2.- A Autora é viúva do seu falecido marido - BBB - o qual era trabalhador na empresa EEE, SA., desempenhando na mesma a função de encarregado de obra.
3.- A entidade patronal tinha transferido a sua responsabilidade por acidentes de trabalho para as Rés Companhia de Seguros CCC SA e Companhia de Seguros DDD SA, na proporção de 60% e 40%.
4.-A responsabilidade decorrente da referida apólice estava distribuída pelas Rés Seguradoras, em regime de co-seguro, cabendo à CCC 60% e à DDD 40%.
5.- No dia 27 de Junho de 2014, pelas 11h20m, numa obra que a entidade patronal estava a executar, na Rua (…), em Lisboa, nesse local, e dia e hora, faleceu o trabalhador, em plena actividade laboral.
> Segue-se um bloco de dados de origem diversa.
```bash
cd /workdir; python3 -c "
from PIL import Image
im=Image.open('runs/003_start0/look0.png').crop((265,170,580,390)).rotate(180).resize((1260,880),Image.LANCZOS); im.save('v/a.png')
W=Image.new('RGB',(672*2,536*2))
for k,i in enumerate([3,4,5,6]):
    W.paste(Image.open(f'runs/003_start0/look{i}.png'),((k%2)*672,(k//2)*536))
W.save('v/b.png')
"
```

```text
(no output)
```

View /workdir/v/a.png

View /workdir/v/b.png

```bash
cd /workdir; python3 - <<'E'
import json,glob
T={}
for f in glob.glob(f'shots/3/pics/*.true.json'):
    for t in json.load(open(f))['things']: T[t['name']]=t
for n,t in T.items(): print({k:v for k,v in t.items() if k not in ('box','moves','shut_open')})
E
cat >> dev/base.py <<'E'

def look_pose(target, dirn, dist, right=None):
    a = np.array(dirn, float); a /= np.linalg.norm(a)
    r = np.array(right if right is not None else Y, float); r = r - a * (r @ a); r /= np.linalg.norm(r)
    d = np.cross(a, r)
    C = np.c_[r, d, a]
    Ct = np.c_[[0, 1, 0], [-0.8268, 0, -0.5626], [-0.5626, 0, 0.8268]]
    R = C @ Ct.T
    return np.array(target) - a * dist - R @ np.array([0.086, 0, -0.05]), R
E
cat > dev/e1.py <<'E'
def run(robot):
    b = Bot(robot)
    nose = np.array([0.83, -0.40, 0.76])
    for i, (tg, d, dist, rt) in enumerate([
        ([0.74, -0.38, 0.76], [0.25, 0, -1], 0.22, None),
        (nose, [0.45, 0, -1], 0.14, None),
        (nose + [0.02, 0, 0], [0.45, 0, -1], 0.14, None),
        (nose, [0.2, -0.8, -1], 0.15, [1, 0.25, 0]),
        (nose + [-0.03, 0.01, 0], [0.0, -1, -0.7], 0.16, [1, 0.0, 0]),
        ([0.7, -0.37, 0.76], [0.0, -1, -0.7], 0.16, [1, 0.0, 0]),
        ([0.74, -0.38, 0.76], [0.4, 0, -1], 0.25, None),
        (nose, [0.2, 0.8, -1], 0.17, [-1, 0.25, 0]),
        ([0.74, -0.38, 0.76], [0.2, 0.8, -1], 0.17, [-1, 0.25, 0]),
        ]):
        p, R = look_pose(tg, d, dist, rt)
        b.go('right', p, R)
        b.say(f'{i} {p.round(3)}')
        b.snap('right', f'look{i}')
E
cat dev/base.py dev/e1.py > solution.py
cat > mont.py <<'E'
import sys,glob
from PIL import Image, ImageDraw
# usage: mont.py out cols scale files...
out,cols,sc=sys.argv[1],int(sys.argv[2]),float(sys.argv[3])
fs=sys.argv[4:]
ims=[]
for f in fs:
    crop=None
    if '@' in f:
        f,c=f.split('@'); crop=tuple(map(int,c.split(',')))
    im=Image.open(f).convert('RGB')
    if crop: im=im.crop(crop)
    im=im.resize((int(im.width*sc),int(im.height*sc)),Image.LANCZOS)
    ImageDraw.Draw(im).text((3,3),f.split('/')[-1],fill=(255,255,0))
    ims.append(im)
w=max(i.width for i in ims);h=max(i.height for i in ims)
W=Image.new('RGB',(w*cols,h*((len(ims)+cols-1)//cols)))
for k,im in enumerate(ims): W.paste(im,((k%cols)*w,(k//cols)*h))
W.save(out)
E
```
6.-No relatório de autópsia é descrita a causa da morte do sinistrado como sendo devido a enfarte recente do miocárdio, por ateroscleróse coronária cardíaca e generalizada grave.
7.- De acordo com as conclusões do relatório da autópsia, a morte de BBB “foi devido a enfarte recente do miocárdio, por aterosclerose coronária cardíaca e generalizada grave” “Esta constitui causa de morte natural”.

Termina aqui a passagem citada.